I have a synchronization issue regarding a bind request and a upstream handler that receives a channelBound event. I need to attach an object to the channel before the handler can ever receive the channelBound event due to the fact that the handler needs to use the object to handle the callback. Example below.

Handler example:

public class MyClientHandler extends SimpleChannelUpstreamHandler {

    @Override
    public void channelBound(ChannelHandlerContext ctx, ChannelStateEvent e) {

        /* Problem: This can occur while the channel attachment is still null. */
        MyStatefulObject obj = e.getChannel().getAttachment();

        /* Do important things with attachment. */ 
    }

}

Main example:

ClientBootstrap bootstrap = ... //Assume this has been configured correctly.

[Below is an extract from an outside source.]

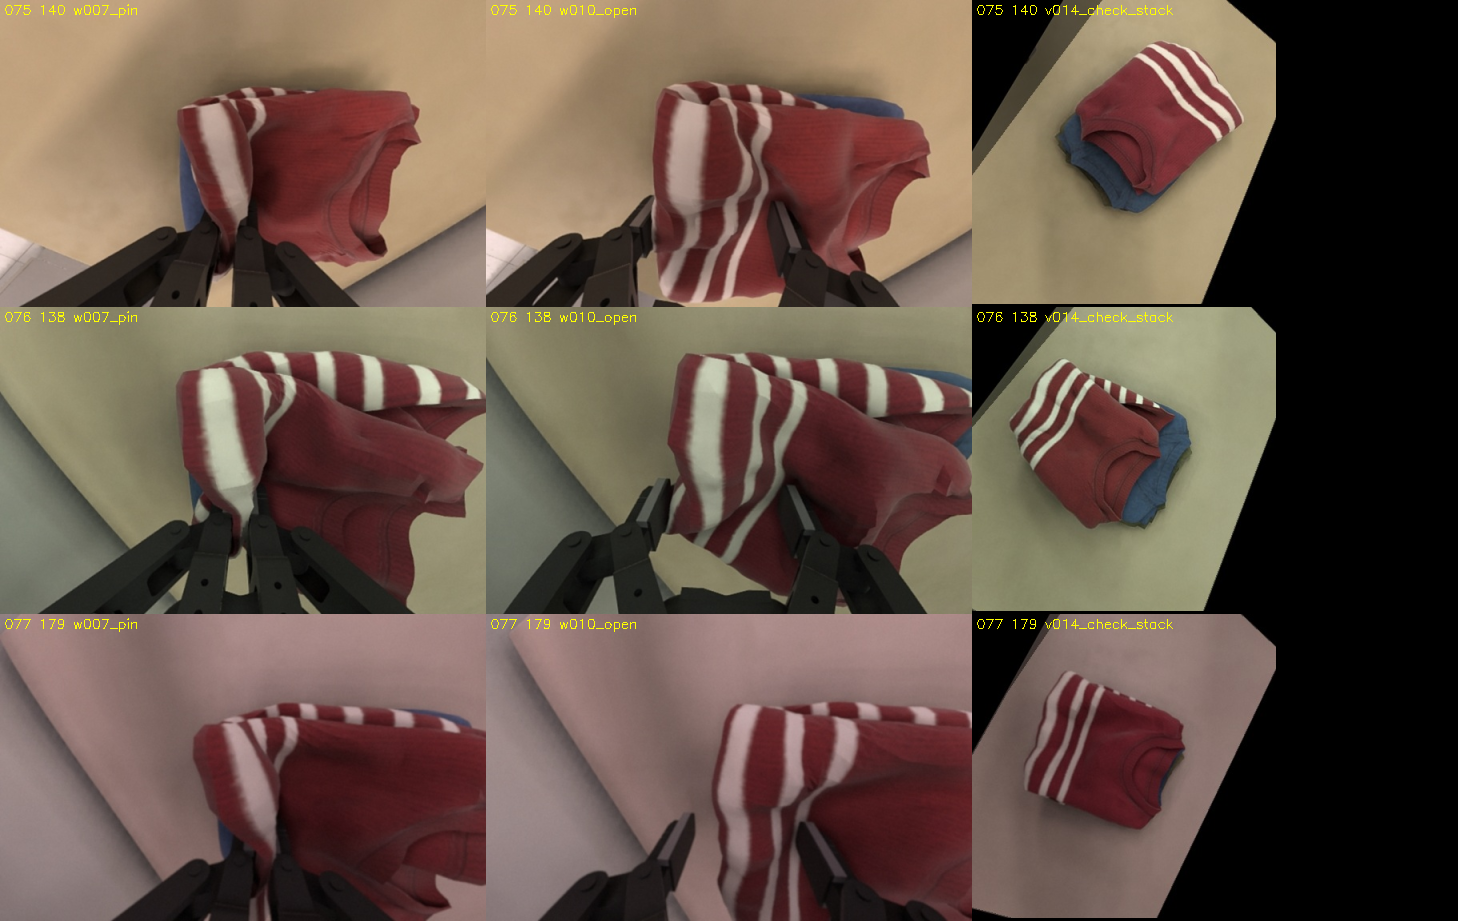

ChannelFuture f = bootstrap.bind(new InetSocketAddress("192.168.0.15", 0));

/* It is possible the boundEvent has already been fired upstream
 *  by the IO thread when I get here. 
 */
f.getChannel().setAttachment(new MyStatefulObject());

Possible Soultions

I've come up with a couple of solutions to get around this but they both kind of "smell" which is why I'm here asking if anyone has a clean way of doing this.

Solution 1: Spin or block in the channelBound callback until the attachment is not null. I don't like this solution because it ties up an I/O worker.

Solution 2: Make MyClientHandler in to a bi-directional handler and get the attachment using a ThreadLocal in a bindRequested downstream callback. I don't like this because it relies on a Netty implementation detail that the requesting thread is used to fire the bindRequested event.

I find solution 1 to be more tolerable than solution 2. So if that is what I need to do I will.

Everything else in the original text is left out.